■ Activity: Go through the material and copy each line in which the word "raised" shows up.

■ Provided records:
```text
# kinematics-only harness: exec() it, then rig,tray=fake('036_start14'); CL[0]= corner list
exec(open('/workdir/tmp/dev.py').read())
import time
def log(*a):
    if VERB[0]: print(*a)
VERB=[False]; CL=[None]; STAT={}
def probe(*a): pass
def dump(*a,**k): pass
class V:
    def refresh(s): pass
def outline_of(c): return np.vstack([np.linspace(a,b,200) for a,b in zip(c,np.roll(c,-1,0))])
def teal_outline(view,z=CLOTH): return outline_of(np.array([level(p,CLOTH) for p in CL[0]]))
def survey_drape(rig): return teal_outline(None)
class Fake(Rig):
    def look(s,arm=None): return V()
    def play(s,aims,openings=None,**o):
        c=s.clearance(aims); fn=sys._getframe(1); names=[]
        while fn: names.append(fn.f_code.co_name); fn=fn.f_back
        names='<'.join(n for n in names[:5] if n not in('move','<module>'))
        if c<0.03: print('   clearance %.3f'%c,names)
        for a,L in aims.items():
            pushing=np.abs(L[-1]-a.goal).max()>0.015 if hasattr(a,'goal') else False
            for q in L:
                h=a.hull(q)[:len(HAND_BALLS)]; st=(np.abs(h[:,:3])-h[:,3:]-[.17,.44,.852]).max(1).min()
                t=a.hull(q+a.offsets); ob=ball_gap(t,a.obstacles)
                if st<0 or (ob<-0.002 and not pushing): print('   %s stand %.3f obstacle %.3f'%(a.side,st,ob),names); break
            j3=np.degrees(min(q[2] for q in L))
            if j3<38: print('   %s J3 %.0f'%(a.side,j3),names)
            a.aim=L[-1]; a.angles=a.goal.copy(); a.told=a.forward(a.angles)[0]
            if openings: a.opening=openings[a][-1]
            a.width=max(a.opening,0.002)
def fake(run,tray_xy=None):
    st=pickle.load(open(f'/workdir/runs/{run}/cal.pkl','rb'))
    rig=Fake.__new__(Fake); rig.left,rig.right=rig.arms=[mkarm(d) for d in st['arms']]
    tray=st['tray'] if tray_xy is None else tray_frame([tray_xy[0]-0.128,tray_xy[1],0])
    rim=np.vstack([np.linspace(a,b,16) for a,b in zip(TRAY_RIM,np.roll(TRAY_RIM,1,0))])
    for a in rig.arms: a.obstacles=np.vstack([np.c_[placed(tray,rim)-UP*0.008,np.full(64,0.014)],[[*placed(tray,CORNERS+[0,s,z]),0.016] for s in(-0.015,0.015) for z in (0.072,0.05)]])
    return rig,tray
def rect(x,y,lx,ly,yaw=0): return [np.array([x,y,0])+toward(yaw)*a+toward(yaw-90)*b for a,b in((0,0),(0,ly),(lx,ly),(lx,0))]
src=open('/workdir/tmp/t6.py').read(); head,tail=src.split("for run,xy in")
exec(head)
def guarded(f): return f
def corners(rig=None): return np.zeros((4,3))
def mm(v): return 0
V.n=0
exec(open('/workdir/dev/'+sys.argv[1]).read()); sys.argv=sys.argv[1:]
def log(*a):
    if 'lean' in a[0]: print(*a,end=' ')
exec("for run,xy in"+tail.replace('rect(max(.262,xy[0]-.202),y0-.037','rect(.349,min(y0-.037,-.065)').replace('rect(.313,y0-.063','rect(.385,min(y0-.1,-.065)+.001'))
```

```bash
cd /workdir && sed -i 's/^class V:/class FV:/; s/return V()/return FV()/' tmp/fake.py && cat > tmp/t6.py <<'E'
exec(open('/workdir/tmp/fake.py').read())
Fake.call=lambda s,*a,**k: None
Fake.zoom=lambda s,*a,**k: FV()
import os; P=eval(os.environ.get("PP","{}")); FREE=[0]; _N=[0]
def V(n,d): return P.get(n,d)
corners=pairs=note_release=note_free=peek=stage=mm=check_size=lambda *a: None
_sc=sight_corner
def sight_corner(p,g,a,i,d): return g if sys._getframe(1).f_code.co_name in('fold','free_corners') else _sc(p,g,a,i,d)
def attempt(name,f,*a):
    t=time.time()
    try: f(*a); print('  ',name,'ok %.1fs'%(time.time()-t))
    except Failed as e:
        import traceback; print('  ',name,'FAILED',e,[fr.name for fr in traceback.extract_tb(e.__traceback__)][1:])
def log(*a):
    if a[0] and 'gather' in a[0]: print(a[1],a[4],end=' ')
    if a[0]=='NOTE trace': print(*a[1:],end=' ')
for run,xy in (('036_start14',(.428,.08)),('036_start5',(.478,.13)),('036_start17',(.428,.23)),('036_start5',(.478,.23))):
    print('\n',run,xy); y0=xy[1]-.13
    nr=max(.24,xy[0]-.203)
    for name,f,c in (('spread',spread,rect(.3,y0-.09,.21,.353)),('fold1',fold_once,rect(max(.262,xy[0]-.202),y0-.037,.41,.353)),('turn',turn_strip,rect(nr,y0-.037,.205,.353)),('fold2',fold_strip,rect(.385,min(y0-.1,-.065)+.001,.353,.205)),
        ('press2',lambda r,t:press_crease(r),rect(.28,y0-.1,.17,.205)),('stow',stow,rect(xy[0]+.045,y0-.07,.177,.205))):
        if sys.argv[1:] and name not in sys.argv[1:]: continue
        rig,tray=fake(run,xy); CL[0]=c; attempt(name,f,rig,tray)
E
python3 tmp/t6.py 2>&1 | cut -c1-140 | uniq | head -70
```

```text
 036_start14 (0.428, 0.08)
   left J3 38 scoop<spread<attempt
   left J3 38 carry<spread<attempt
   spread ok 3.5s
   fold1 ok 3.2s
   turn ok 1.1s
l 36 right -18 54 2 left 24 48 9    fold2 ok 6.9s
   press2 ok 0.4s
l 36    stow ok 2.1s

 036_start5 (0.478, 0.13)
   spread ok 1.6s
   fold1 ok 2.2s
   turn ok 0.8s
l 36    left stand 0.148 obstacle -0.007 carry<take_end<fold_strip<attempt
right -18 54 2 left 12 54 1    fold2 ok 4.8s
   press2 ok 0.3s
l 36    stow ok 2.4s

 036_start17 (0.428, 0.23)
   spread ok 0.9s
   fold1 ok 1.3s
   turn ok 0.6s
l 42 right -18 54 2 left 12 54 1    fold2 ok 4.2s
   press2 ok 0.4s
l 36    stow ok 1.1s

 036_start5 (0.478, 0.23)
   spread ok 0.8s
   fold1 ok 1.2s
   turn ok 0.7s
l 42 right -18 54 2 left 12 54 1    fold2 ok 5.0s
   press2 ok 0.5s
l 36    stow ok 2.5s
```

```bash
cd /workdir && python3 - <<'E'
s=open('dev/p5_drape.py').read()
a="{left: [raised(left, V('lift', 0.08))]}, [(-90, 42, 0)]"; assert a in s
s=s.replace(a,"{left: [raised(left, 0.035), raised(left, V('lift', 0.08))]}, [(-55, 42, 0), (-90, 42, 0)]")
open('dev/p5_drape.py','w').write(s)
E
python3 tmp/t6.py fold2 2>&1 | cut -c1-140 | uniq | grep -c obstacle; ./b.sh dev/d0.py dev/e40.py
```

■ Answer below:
a="{left: [raised(left, V('lift', 0.08))]}, [(-90, 42, 0)]"; assert a in s
s=s.replace(a,"{left: [raised(left, 0.035), raised(left, V('lift', 0.08))]}, [(-55, 42, 0), (-90, 42, 0)]")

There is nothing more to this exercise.